Researchers used an observation tool called the **Jacobian lens (J-lens)** to study J-space. They found that when Claude answers a question, it first activates a key concept in J-space and then builds its answer from there. When asked how many legs a web-spinning animal has, Claude first activated "spider" in J-space, then answered "eight."

Researchers also found they could alter Claude's answers by changing the concept in J-space. Swapping "spider" for "ant" caused Claude to answer "six." Changing "France" to "China" caused Claude to answer questions about France using China's capital and currency.

Anthropic mapped J-space's properties onto characteristics of "consciously accessible information" from human cognitive science: the content can be reported, it activates on demand, a single concept applies across multiple tasks, and it operates selectively.

## What is LeCun's position on AGI?

LeCun posted on X (formerly Twitter) on July 4, stating bluntly: "The 'G' in AGI is nonsense." He has argued consistently since 2023 that LLMs are a statistical interface, not true intelligence. His view directly conflicts with Anthropic's J-space findings, which suggest that human-like reasoning structures can emerge inside LLMs without being explicitly programmed.

Here's where we see the clearest tension in the sources: AMI Labs is betting that world models are the necessary path forward, while Anthropic's research suggests LLMs may be developing internal structures that look more like reasoning than LeCun's framework allows.

## What is AMI Labs building toward?

AMI Labs follows a dual-track model. It publishes open-source research and tools while also developing commercially licensable products. LeCun has suggested Meta could become one of AMI's first customers. The company positions itself as a "third path" alternative to the U.S.-China tech giant binary, with a goal of repositioning Europe as an AI hub.

AMI Labs is also focused on [robotic AI agents](/articles/deepseek-proprietary-ai-chip-development) that can learn in zero-shot settings — meaning they can operate in new environments with little or no prior training data. Fung described physical AI as "an area where many things remain unsolved."

The $1.03 billion seed round closed March 10, 2026, making it one of the largest seed rounds in AI history based on the figures reported.

## Frequently asked questions

****How much money did AMI Labs raise?****

AMI Labs raised $1.03 billion USD, approximately €890 million, in a seed funding round that closed on March 10, 2026. The round was based on a $3.5 billion pre-money valuation. The capital is earmarked for long-term research, global hiring, and development of AI systems that learn abstract representations of the real world.

****Who is Yann LeCun and what is AMI Labs?****

Yann LeCun is a Turing Award laureate and former chief AI scientist at Meta. He founded AMI Labs in March 2026 to continue the Advanced Machine Intelligence research program he had been pursuing at Meta and NYU. AMI Labs is a Paris-based startup focused on building world models — AI systems that learn physical cause-and-effect from sensory data rather than text.

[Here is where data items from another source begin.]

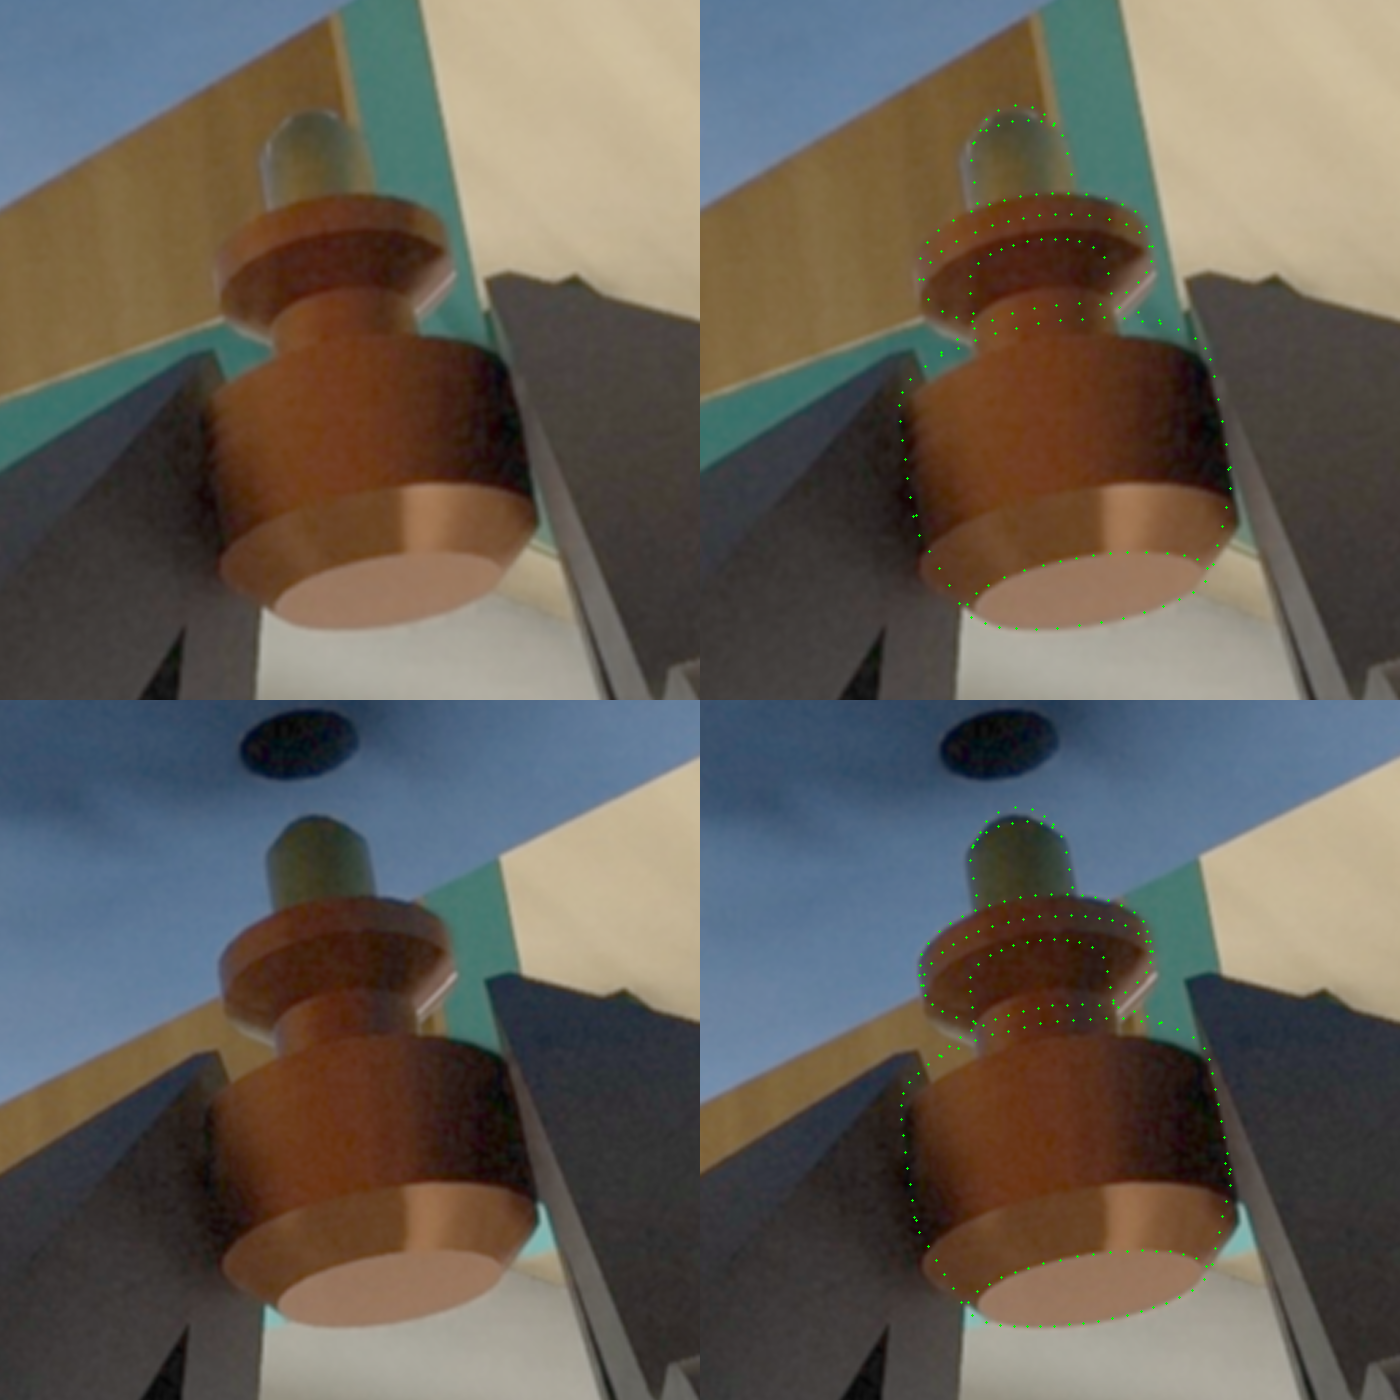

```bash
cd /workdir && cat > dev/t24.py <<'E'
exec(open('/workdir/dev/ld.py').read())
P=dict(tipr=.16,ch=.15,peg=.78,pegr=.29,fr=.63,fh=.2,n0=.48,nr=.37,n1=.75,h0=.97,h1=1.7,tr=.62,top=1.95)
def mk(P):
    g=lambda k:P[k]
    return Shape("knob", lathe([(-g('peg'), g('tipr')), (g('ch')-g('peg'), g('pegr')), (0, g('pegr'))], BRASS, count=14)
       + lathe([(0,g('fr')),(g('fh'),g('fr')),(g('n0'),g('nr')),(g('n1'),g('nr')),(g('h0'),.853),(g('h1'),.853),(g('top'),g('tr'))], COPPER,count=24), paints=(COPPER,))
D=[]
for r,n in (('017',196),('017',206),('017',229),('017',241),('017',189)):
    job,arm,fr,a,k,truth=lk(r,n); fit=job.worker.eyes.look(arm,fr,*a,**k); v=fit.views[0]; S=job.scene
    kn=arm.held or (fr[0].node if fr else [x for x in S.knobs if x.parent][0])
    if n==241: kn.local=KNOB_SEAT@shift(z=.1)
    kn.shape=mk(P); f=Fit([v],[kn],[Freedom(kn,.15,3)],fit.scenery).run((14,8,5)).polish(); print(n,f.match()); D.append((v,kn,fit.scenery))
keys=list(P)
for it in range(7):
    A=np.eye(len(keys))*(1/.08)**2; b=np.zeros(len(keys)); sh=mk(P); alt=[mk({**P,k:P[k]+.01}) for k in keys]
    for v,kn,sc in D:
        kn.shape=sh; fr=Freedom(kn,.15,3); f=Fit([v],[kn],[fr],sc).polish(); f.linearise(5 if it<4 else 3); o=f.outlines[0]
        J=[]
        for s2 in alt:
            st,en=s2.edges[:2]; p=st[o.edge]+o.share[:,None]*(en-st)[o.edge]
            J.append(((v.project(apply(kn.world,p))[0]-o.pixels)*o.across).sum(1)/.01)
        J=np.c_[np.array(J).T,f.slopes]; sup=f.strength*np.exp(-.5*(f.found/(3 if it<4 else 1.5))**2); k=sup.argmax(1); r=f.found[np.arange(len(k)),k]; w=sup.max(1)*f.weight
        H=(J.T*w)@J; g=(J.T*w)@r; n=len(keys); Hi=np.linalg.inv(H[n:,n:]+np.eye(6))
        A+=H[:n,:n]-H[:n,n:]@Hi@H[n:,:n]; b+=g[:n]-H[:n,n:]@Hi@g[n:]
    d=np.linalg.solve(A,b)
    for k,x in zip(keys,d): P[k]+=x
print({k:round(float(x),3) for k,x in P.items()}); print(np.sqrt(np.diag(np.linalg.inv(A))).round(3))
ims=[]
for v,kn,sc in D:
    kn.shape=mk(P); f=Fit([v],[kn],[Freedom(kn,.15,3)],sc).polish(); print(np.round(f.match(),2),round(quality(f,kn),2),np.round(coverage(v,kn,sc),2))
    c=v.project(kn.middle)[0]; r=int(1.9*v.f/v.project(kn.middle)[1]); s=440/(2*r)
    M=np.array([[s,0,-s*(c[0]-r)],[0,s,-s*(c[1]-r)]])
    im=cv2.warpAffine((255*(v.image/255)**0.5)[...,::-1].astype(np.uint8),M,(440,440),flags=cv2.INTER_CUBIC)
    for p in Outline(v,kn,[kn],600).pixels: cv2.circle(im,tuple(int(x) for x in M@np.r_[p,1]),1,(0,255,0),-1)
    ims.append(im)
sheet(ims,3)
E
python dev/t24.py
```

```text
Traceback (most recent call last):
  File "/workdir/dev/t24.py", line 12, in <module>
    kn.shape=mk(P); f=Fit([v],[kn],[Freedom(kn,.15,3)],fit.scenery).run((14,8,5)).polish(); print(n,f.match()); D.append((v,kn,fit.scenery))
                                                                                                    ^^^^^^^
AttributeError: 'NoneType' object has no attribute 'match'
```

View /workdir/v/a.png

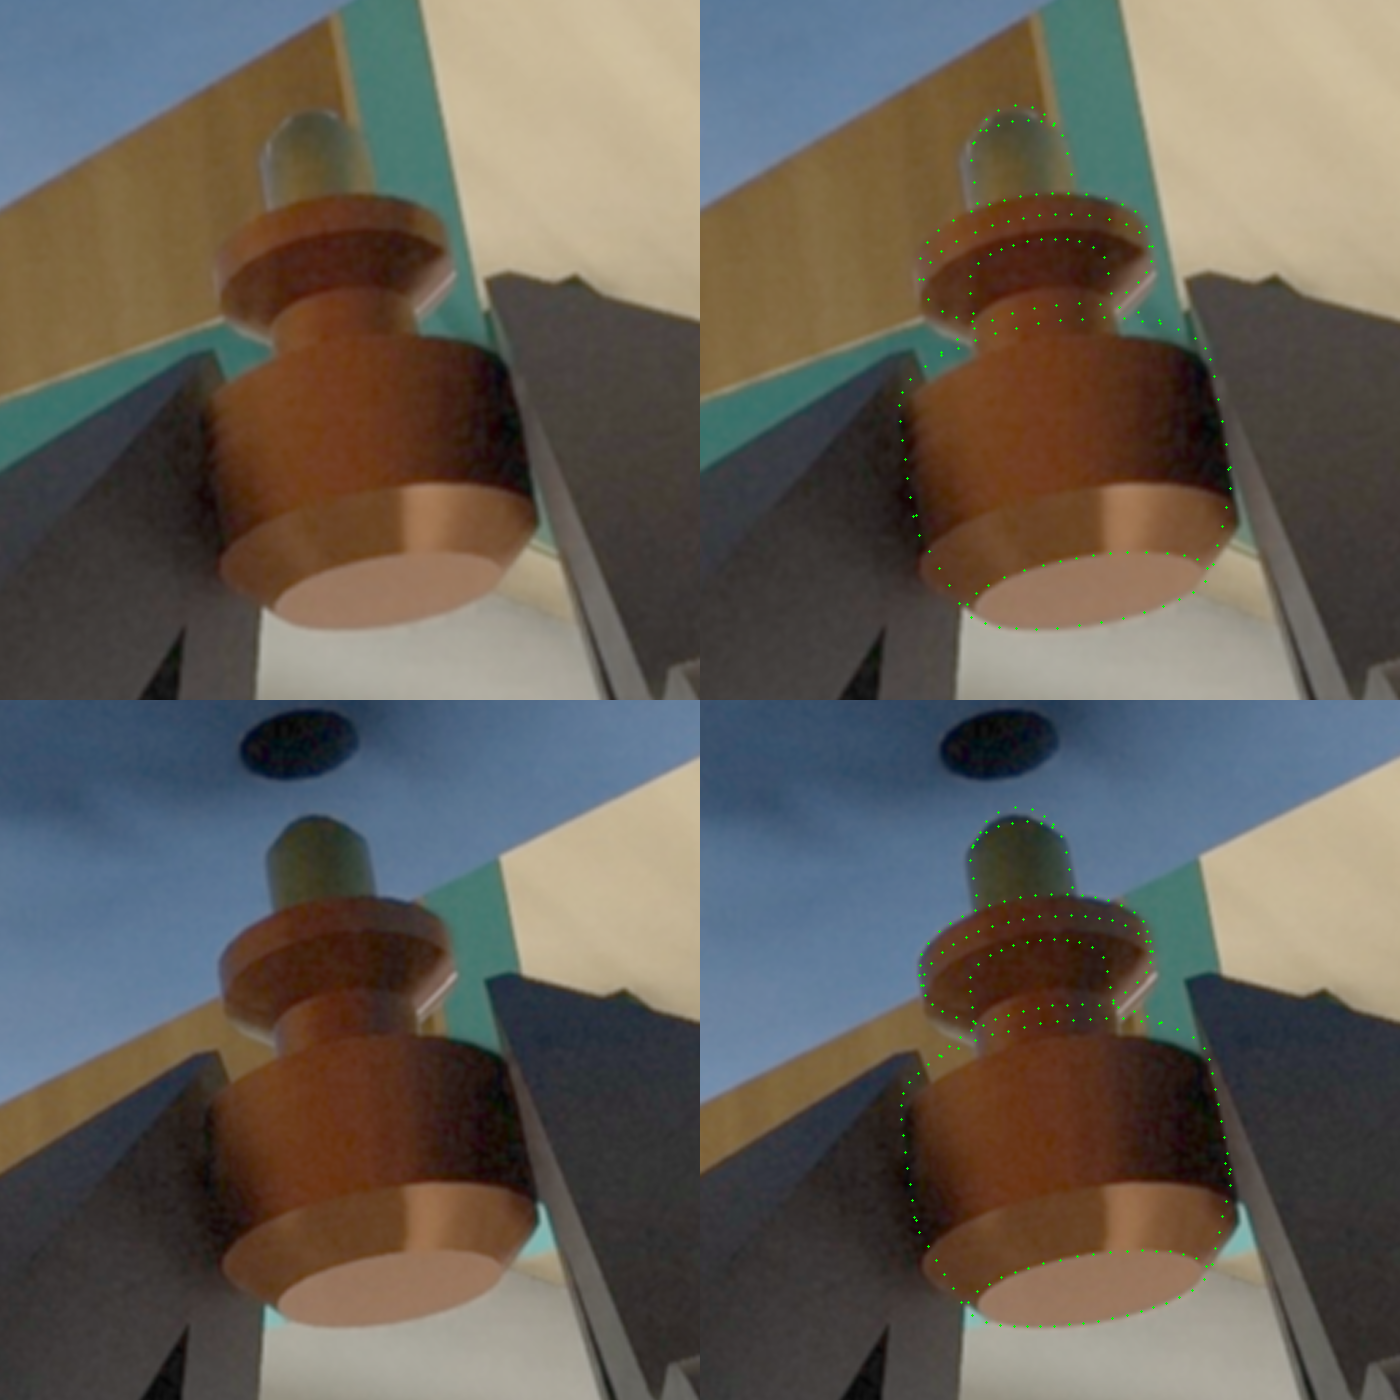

****What is JEPA and how does AMI Labs use it?****

JEPA, or Joint Embedding Predictive Architecture, is a technology Yann LeCun developed during his time at Meta. Unlike large language models that predict the next token in a sequence, JEPA focuses on predicting the next situation — understanding context and physical relationships. AMI Labs is using JEPA as a foundation for its world model research.

****What is J-space in Anthropic's Claude model?****

J-space is a self-organized reasoning region that Anthropic discovered inside its Claude model. Claude formed it spontaneously during training — Anthropic did not design it. Researchers found that J-space controls Claude's reasoning: removing it drops Claude's performance to near kindergarten level. Altering a concept in J-space directly changes Claude's answers, showing it actively participates in reasoning.

****How do LLMs perform on physical reasoning benchmarks?****

On DeepPhy, a benchmark that tests physical reasoning ability, humans achieved 64.7% accuracy. The best-performing AI model scored just 41.2%. AMI Labs co-founder Pascal Fung cited this gap at ICML 2026 to argue that LLMs are fundamentally ill-suited for understanding physical causality, making world models a necessary alternative for real-world AI agents.